…and why I kept an Unreal Sessions fallback if server costs don’t scale with the player base

1) Introduction

SuperTag matches are currently hosted by players (listen servers). The question wasn’t “how do I network gameplay” — Unreal already does that. The real problem was everything around the match: player profiles, queueing, session discovery by join code, and eventually a path to dedicated servers.

So I built a thin “control plane” on top:

  • Unreal (Blueprint-only) = gameplay, UI, travel, hosting
  • Node.js API = player data, matchmaking, session registry
  • MongoDB = persistence

But I didn’t fully commit to the backend as a hard dependency. I intentionally kept my old Blueprint code that uses Unreal’s Sessions system. If backend costs aren’t justified by the actual player base, I can revert discovery/matchmaking to Sessions with minimal disruption.
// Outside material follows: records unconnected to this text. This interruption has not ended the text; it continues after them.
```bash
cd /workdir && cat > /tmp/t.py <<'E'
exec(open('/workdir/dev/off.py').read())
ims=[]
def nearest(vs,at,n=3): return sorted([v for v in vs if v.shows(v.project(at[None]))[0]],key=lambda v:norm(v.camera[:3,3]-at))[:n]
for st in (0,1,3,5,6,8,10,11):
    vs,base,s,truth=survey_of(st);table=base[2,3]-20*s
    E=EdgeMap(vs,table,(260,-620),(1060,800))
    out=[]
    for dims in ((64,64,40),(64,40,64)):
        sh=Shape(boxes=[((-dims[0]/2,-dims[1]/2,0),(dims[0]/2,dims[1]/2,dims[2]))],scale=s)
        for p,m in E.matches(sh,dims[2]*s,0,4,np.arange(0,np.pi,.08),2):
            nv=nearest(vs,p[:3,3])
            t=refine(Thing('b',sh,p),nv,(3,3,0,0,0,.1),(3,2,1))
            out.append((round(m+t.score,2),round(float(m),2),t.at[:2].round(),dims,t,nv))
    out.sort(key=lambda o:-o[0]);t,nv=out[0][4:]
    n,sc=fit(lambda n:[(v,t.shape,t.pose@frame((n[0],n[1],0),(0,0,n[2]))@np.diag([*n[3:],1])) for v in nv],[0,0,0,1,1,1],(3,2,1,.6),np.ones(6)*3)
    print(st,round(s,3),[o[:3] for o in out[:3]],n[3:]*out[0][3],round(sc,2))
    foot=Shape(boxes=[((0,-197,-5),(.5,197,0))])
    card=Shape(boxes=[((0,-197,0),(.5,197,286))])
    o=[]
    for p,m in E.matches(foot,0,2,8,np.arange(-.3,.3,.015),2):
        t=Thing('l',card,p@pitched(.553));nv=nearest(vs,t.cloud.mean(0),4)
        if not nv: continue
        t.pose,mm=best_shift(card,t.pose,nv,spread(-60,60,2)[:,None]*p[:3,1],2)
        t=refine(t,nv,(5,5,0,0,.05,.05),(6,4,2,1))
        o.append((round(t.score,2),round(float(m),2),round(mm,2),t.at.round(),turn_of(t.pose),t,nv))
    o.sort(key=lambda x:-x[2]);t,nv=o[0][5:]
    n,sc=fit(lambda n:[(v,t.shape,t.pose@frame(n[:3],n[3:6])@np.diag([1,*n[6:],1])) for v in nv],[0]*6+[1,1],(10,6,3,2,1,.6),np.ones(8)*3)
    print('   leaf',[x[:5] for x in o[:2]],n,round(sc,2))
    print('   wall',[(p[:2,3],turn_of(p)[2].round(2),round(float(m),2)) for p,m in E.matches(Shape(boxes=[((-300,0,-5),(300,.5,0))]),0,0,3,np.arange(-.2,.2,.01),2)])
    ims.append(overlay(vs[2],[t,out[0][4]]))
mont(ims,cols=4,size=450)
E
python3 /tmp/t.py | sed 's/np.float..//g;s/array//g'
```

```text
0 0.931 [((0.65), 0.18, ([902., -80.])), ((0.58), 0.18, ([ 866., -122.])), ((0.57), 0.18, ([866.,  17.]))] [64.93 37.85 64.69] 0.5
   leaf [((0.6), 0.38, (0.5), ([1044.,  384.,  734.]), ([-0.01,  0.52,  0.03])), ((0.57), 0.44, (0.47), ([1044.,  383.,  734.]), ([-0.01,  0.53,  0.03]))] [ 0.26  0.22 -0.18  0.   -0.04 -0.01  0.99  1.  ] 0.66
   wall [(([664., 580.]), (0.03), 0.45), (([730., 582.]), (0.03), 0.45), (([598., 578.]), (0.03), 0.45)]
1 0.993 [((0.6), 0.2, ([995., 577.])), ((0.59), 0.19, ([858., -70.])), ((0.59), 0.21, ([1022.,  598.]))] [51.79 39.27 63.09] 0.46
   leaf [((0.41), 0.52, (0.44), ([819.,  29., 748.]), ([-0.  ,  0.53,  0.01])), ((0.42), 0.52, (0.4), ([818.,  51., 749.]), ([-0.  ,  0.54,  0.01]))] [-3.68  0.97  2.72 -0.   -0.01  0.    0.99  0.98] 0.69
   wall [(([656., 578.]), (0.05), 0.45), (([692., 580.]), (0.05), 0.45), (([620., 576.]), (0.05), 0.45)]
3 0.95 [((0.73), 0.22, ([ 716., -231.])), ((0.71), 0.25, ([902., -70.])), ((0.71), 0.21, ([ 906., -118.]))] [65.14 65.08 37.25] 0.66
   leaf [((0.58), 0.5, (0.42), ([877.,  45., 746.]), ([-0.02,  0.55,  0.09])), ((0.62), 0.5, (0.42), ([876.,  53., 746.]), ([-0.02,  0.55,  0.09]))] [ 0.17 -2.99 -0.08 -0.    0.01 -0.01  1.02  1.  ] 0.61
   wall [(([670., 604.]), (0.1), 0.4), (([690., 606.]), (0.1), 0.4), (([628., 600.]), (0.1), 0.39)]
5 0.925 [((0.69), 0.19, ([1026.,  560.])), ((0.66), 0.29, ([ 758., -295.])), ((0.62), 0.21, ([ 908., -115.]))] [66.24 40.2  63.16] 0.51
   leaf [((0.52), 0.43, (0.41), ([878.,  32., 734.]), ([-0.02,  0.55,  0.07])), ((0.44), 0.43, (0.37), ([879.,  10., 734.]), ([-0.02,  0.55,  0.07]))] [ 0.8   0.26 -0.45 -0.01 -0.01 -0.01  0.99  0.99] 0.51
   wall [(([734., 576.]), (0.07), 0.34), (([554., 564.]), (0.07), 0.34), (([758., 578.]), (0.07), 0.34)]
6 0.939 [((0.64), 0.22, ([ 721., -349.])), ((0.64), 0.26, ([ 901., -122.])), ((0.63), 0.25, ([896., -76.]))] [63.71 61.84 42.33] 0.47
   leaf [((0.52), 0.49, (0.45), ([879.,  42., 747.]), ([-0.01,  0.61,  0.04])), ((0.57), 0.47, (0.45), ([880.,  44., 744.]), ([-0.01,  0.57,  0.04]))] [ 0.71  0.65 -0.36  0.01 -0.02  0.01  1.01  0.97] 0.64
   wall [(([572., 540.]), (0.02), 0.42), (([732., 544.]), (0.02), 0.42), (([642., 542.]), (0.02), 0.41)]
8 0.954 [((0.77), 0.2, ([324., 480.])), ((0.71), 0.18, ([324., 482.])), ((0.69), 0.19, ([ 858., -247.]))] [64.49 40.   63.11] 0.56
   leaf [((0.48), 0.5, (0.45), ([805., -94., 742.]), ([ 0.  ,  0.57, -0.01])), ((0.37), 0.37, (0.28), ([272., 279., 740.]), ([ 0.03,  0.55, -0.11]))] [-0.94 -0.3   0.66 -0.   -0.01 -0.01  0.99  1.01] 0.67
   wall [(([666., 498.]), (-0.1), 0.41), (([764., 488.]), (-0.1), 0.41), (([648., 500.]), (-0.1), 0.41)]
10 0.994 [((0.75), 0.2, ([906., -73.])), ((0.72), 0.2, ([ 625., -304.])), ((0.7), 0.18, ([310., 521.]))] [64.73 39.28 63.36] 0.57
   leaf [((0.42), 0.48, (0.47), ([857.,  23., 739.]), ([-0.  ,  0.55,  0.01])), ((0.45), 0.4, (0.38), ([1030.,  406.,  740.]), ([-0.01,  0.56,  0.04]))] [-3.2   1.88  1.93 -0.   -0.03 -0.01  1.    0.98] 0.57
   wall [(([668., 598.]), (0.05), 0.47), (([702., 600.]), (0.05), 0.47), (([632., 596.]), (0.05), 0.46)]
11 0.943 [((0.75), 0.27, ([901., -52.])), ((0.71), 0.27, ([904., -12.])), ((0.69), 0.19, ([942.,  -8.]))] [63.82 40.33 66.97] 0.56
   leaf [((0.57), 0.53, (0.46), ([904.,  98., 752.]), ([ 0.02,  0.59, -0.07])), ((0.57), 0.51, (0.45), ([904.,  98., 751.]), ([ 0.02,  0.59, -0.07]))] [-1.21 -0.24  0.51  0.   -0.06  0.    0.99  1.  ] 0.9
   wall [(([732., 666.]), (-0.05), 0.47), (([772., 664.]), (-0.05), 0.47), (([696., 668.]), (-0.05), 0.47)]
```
This post explains how that hybrid decision is structured and why it matters.

2) Context: Why I Split It Like This (and why I kept a fallback)

I didn’t want the client to own:

  • matchmaking rules
  • player data persistence
  • “join by code” discovery
  • future dedicated server orchestration

At the same time, paying for always-on API + DB + logs + uptime doesn’t always make sense early. If you have a small player base, the simplest solution is often “good enough”:

  • Unreal Sessions discovery
  • player-hosted listen servers
  • minimal backend (or none)

So the design constraint became:

  • Build the Node.js path for control and future scalability
  • Keep the Sessions path alive as a reversible plan B

That only works if the client doesn’t hardcode assumptions. The API is optional plumbing, not the foundation of gameplay networking.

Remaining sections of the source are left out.